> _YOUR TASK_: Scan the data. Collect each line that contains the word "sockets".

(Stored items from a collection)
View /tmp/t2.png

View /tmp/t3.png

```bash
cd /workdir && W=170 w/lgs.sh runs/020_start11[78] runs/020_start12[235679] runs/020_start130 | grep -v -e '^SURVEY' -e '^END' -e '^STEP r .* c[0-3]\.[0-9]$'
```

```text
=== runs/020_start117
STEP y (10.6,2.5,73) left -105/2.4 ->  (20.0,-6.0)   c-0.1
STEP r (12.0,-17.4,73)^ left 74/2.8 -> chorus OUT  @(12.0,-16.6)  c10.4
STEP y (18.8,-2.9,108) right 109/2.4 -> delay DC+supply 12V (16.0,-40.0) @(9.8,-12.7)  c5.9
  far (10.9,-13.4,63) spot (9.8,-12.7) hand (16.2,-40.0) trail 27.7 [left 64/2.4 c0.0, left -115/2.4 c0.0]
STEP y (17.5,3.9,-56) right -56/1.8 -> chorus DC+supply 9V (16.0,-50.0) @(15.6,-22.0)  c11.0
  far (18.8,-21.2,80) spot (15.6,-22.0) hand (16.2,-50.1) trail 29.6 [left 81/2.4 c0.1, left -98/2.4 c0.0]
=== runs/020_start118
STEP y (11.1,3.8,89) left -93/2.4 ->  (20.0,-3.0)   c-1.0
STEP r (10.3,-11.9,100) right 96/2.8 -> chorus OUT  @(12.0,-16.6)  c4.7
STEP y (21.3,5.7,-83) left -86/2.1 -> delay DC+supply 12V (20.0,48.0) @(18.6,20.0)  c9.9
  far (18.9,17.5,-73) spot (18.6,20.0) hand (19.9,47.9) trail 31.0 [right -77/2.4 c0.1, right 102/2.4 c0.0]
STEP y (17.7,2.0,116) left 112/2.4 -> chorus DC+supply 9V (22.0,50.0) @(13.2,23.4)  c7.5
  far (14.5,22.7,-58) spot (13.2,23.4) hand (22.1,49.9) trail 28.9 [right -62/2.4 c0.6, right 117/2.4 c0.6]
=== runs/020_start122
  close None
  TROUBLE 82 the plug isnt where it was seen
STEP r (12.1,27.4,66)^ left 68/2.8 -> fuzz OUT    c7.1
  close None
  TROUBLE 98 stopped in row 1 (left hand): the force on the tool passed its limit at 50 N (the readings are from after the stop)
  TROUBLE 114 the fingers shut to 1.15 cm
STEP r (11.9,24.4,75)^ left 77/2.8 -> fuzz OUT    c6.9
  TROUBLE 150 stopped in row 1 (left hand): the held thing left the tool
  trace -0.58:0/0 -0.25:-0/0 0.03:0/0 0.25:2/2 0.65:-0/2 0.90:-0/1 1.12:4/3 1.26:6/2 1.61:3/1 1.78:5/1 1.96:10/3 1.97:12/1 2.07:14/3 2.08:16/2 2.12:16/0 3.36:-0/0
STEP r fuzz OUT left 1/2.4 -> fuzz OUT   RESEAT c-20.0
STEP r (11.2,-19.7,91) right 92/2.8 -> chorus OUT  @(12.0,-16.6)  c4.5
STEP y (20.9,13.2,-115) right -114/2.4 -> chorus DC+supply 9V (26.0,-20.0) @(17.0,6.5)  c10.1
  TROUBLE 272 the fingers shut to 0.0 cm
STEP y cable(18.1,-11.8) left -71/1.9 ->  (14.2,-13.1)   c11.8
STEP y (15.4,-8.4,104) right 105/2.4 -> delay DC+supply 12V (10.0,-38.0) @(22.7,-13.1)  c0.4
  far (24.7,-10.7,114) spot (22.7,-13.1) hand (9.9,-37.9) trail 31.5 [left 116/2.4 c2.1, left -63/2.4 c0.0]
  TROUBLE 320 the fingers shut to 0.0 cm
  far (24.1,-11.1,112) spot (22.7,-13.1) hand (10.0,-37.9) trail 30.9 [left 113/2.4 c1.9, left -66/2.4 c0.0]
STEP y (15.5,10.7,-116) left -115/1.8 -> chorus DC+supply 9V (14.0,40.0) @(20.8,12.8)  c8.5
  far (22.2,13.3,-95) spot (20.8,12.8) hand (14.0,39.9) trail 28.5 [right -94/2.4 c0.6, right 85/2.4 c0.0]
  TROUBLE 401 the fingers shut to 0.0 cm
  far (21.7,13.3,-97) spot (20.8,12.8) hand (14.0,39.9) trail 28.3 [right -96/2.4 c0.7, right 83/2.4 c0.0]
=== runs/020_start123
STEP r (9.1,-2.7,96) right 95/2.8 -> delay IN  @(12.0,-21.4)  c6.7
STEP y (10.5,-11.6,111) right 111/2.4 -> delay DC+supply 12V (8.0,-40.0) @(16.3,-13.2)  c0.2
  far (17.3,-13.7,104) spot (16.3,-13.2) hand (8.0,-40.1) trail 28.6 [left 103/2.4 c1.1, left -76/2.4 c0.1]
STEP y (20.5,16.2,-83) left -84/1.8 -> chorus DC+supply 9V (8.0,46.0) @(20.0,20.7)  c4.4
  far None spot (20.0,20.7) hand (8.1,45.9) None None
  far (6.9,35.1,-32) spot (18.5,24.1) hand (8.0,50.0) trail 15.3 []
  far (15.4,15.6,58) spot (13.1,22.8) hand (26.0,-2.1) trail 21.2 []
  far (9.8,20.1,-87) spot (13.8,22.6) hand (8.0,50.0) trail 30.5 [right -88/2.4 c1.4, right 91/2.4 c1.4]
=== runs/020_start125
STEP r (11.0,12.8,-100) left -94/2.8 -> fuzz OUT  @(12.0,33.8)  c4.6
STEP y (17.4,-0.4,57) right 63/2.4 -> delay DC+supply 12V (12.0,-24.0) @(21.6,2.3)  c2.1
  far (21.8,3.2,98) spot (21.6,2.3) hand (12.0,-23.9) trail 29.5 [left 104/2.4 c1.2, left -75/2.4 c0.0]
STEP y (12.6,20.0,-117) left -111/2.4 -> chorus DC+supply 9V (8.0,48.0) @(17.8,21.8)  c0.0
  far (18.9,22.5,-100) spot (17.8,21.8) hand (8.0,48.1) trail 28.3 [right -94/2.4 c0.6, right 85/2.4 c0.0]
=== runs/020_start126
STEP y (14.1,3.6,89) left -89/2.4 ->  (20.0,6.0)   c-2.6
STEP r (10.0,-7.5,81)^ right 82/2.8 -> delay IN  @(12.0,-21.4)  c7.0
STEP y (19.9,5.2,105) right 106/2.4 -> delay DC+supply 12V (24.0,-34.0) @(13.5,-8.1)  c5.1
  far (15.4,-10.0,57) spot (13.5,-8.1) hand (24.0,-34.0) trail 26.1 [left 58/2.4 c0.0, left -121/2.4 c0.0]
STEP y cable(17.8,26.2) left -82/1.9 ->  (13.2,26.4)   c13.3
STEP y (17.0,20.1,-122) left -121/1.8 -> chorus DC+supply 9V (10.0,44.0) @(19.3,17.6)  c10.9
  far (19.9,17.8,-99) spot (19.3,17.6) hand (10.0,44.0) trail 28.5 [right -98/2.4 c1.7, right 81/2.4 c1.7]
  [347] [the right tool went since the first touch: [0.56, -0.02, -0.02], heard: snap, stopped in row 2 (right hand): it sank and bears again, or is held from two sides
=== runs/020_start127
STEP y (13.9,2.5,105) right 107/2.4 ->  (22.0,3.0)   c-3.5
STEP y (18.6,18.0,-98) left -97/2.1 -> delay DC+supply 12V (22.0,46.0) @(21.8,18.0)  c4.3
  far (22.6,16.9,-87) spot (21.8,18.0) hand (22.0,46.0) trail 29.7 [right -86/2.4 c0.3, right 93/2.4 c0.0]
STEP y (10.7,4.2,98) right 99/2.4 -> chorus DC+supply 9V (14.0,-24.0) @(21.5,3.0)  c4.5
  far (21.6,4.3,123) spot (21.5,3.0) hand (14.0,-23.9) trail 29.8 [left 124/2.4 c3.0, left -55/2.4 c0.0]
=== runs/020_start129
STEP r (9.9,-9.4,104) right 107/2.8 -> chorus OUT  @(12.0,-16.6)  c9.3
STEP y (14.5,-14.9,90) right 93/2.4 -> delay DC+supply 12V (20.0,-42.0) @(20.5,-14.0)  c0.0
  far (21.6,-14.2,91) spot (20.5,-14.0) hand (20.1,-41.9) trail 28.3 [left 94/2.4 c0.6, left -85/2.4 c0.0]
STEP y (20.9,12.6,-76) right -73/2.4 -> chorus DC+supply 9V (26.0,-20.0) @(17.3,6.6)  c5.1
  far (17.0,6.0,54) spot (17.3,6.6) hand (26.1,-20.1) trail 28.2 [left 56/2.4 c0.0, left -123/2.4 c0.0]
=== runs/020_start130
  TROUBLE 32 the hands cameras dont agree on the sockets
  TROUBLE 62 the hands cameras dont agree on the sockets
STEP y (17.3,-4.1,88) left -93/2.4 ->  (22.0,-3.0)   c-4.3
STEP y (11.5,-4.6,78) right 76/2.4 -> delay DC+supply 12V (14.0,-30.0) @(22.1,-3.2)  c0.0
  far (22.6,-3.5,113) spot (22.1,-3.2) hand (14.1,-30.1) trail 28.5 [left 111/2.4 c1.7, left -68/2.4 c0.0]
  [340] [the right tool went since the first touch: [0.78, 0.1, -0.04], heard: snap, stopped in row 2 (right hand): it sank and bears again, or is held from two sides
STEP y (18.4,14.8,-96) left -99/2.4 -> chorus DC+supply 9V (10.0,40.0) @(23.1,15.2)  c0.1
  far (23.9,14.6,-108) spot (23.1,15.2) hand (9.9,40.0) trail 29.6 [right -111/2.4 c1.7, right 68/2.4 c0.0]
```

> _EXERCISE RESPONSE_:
  TROUBLE 32 the hands cameras dont agree on the sockets
  TROUBLE 62 the hands cameras dont agree on the sockets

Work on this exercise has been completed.